Angara urges more COVID-19 survivors to donate blood plasma

Senator Sonny Angara urged his fellow COVID-19 survivors to consider donating their blood plasma to help save the lives of Filipinos who are afflicted with the deadly disease.

As more patients are benefiting from convalescent plasma therapy or the infusion of blood plasma from an individual who recovered from COVID-19, Angara called on more survivors to “donate and save lives.”

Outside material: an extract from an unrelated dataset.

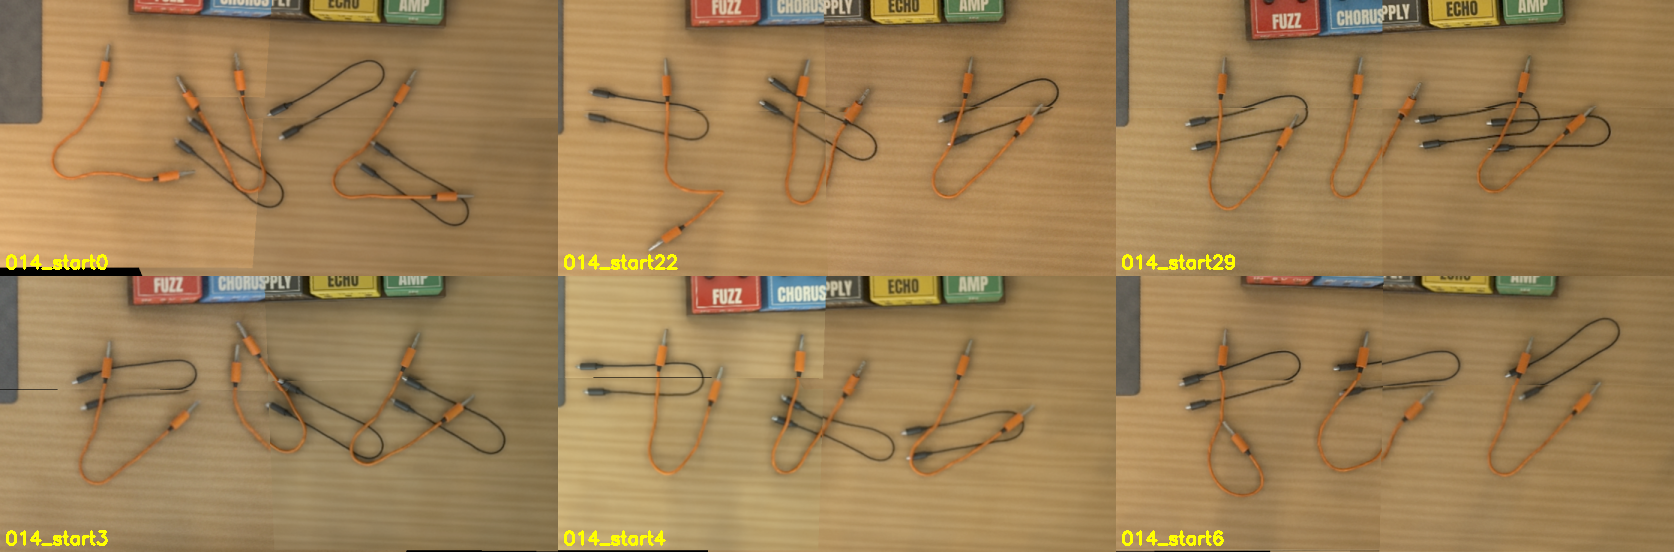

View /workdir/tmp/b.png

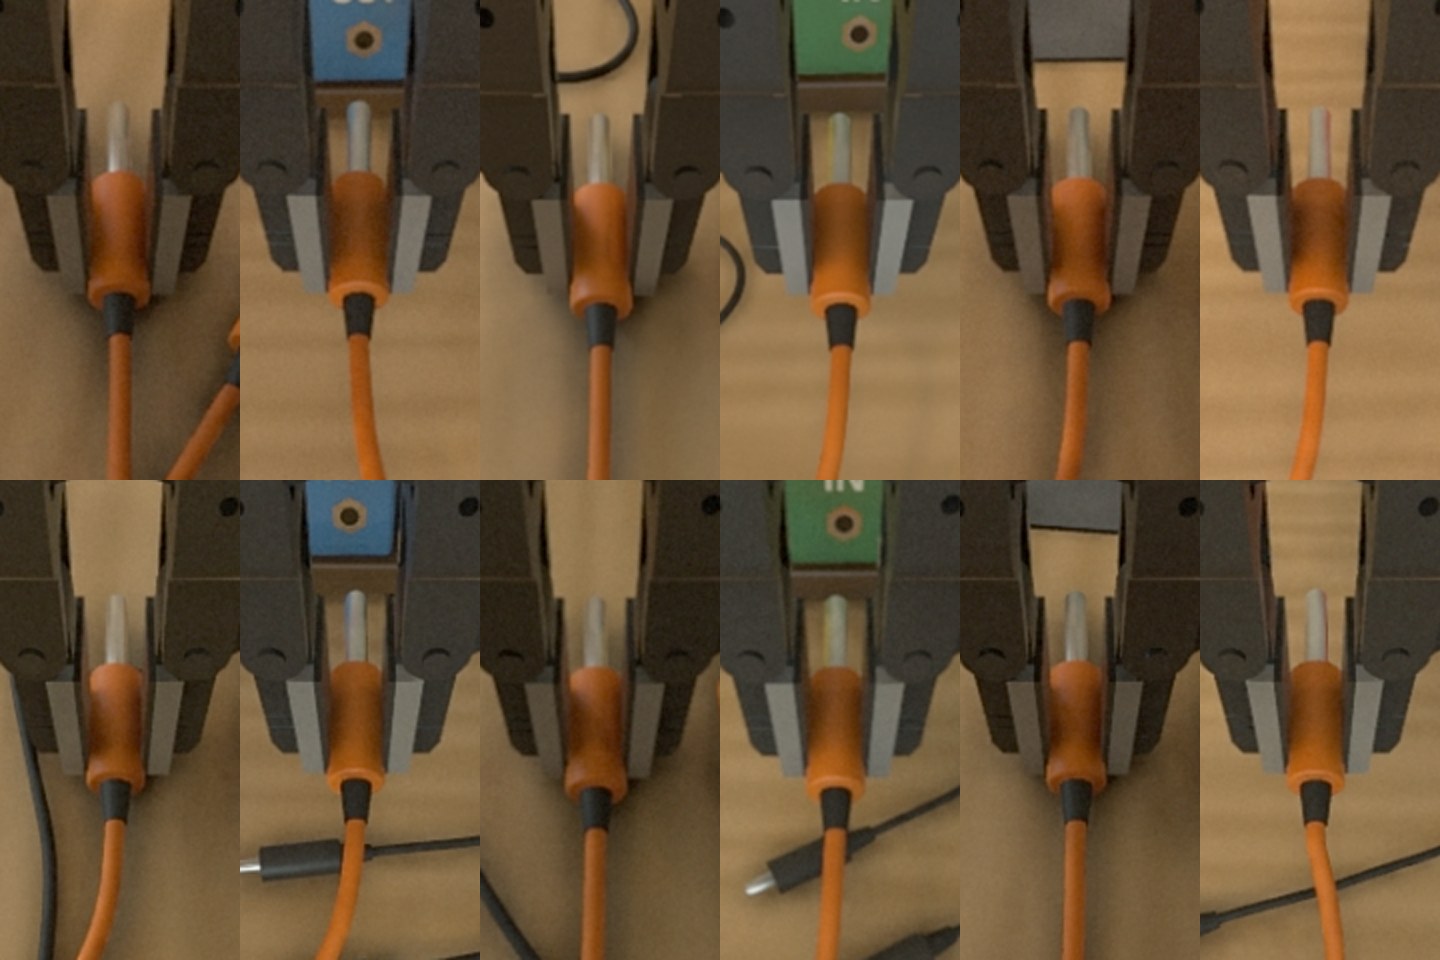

To help facilitate the process of connecting blood plasma donors with the receiving hospitals and the patients in need of this, the Office of Senator Angara, in cooperation with the Bacolod City-based web developer Talking Myna, has launched the website plasmangpagasa.com.

Through plasmangpagasa.com, the donors can register and select their preferred hospital for the collection of their blood plasma.

To qualify as a donor, an individual must have fully recovered from COVID-19 for at least two weeks.

They must be eligible to donate blood, have prior diagnosis of COVID-19 documented by a laboratory test and meet other donor criteria. Individuals must have complete resolution of symptoms for at least 28 days before they donate, or alternatively have no symptoms for at least 14 days prior to donation and have a negative lab test for active COVID-19 disease.

Angara assured the donors that the personal information they will provide in registering will be kept private and used only by the collecting hospital for the purpose of matching a patient for blood plasma therapy.

At present, plasmangpagasa.com has partnered with the Philippine General Hospital, Lung Center of the Philippines and the St. Luke’s Medical Center (BGC and QC).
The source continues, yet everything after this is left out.